Penyebab Mobil Miring Sebelah Saat Diparkir

Bengkel kaki kaki mobil – Pernah pas mau masuk mobil di parkiran mall, Anda merasa ada yang aneh. Pas dilihat dari belakang, kok bodi mobil miring ke kanan atau ke kiri. Kejadian seperti ini sering bikin pemilik kendaraan langsung kepikiran. Masalahnya bodi yang kelihatan ambles sebelah tetap kelihatan jelas meski posisi parkir sudah di lantai yang benar benar rata.

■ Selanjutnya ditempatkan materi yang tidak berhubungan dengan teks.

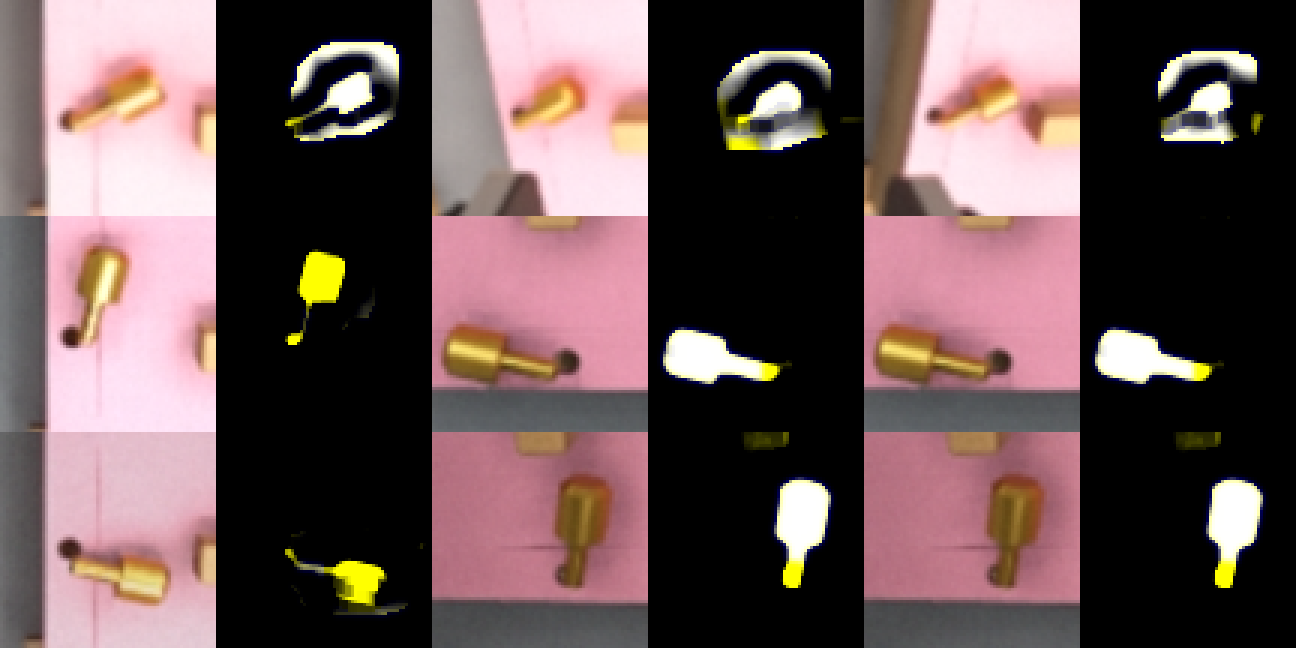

Jangan sekali kali menganggap sepele urusan bodi miring ini. Sinyal bahaya. Biasanya ada masalah serius yang sedang terjadi di area sistem suspensi atau komponen kaki kaki mobil Anda. Kalau dibiarkan berlarut larut, bantingan mobil jelas jadi tidak enak dan kenyamanan berkendara pasti merosot tajam. Efek dominonya bisa merembet merusak komponen sehat lainnya.

Nah, kali ini kita akan mengupas tuntas apa saja yang memicu bodi mobil jadi miring sebelah saat berhenti termasuk bagaimana cara mendeteksi dan memperbaikinya.

Kenapa Mobil Bisa Miring Sebelah?

Pada waktu keluar dari pabrik, tinggi bodi mobil sisi kanan dan kiri pasti presisi. Seimbang.

Tugas berat menopang bobot kendaraan seberat ratusan kilogram itu ada di pundak sistem suspensi. Mereka membagi beban secara merata supaya mobil tetap stabil saat melaju maupun diam. Begitu ada satu part yang mulai aus atau kehilangan daya melentingnya, otomatis satu sisi mobil akan ambles.

Efek kerusakan suspensi paling gampang diendus justru waktu mobil sedang tidak bergerak alias pas diparkir.

Penyebab Mobil Miring Sebelah Saat Diparkir

Ada banyak faktor yang membuat tongkrongan mobil jadi kelihatan tidak simetris lagi.

1. Per Suspensi Mulai Lemah

Komponen per punya andil besar untuk menahan berat kendaraan sekaligus menjaga ground clearance tetap ideal. Seiring berjalannya waktu, logam pada per bisa mengalami kelelahan material. Otomatis kemampuannya menahan beban akan menyusut. Sisi mobil yang pernya sudah loyo bakal kelihatan ambles dibanding sisi sebelahnya. Masalah ini sangat lazim menimpa mobil mobil yang jam terbangnya sudah tinggi.

2. Shockbreaker Sudah Rusak

Fungsi utama shockbreaker adalah meredam ayunan berlebih dari per kendaraan. Begitu oli atau gas di dalam tabung shockbreaker bocor, daya tahannya langsung hilang drastis. Efeknya bodi mobil bisa turun di satu sisi dan bantingan mobil jadi terasa keras sebelah. Anda juga bakal merasakan mobil jadi limbung mirip kapal laut saat dipakai melibas tikungan.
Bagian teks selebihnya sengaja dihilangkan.